FCC unveils updated reforms for business internet connections
The Federal Communications Commission (FCC) on Friday proposed new rules that would bring reforms to a lucrative market for broadband connections used by some of the country’s biggest businesses.
The rules concern the so-called special access market for dedicated, high-capacity broadband connections. Such a connection might be used to link an ATM to a bank’s network or to bring broadband to a cell tower.
{mosads}It’s an obscure but lucrative field where some companies have long complained that major players dominate the market and abuse their market power.
“This is about consumers,” FCC Chairman Tom Wheeler said earlier this year when the commission voted to formally consider his proposal, which has been modified. “This is about winning the 5G future.”
Under the rules, the FCC would regulate the prices for special access connections that use legacy technology. In general, these legacy technologies are slower than the more modern Ethernet systems but still account for a substantial portion of the revenue generated in the market, according to a senior FCC official.
Ethernet connections will not be regulated in the same way.

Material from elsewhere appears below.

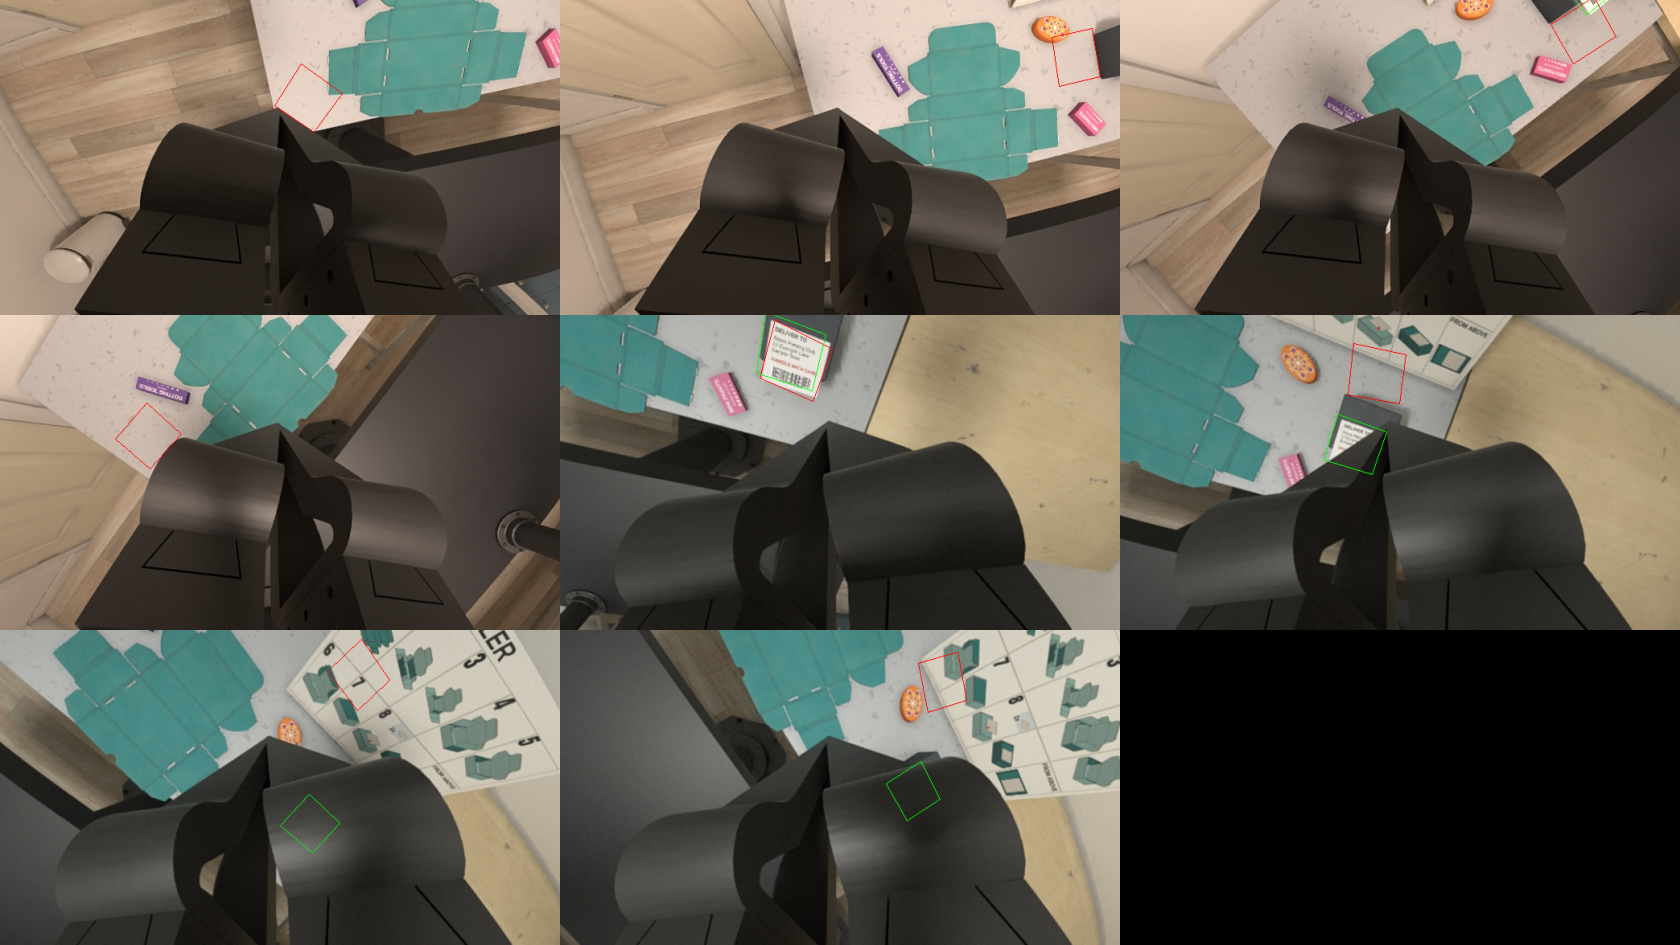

Instead, there will be a complaint process if the public feels that there are abuses in the market for those connections.
The senior official said the commission had determined that there was enough competition in the market for Ethernet connections that it did not need to implement strict price regulation over those deals.
Industry groups said they were glad to see the FCC has not put price caps on Ethernet but expressed dismay over the price caps on legacy services.
“Chairman Wheeler’s draft order appropriately recognizes that companies are investing and competing in BDS, and that price regulation of packet-based IP technologies is both unwarranted and unwise,” said Walter McCormick, president of the trade group USTelecom, in a statement.
“We are concerned, however, that the order appears to apply indiscriminate price regulation to legacy TDM services without regard to the state of competition in the local market, or economic factors such as company size, demographics, and geography of the service area.”
There are others who may think the FCC has not gone far enough. Some public interest advocates earlier this week said in a letter to Wheeler and other commissioners that they should impose rate regulation on Ethernet service as well.
The draft proposal has been circulated to all members of the commission. But officials there have yet to decide when to bring it up for a vote — but they could do so as early as late October.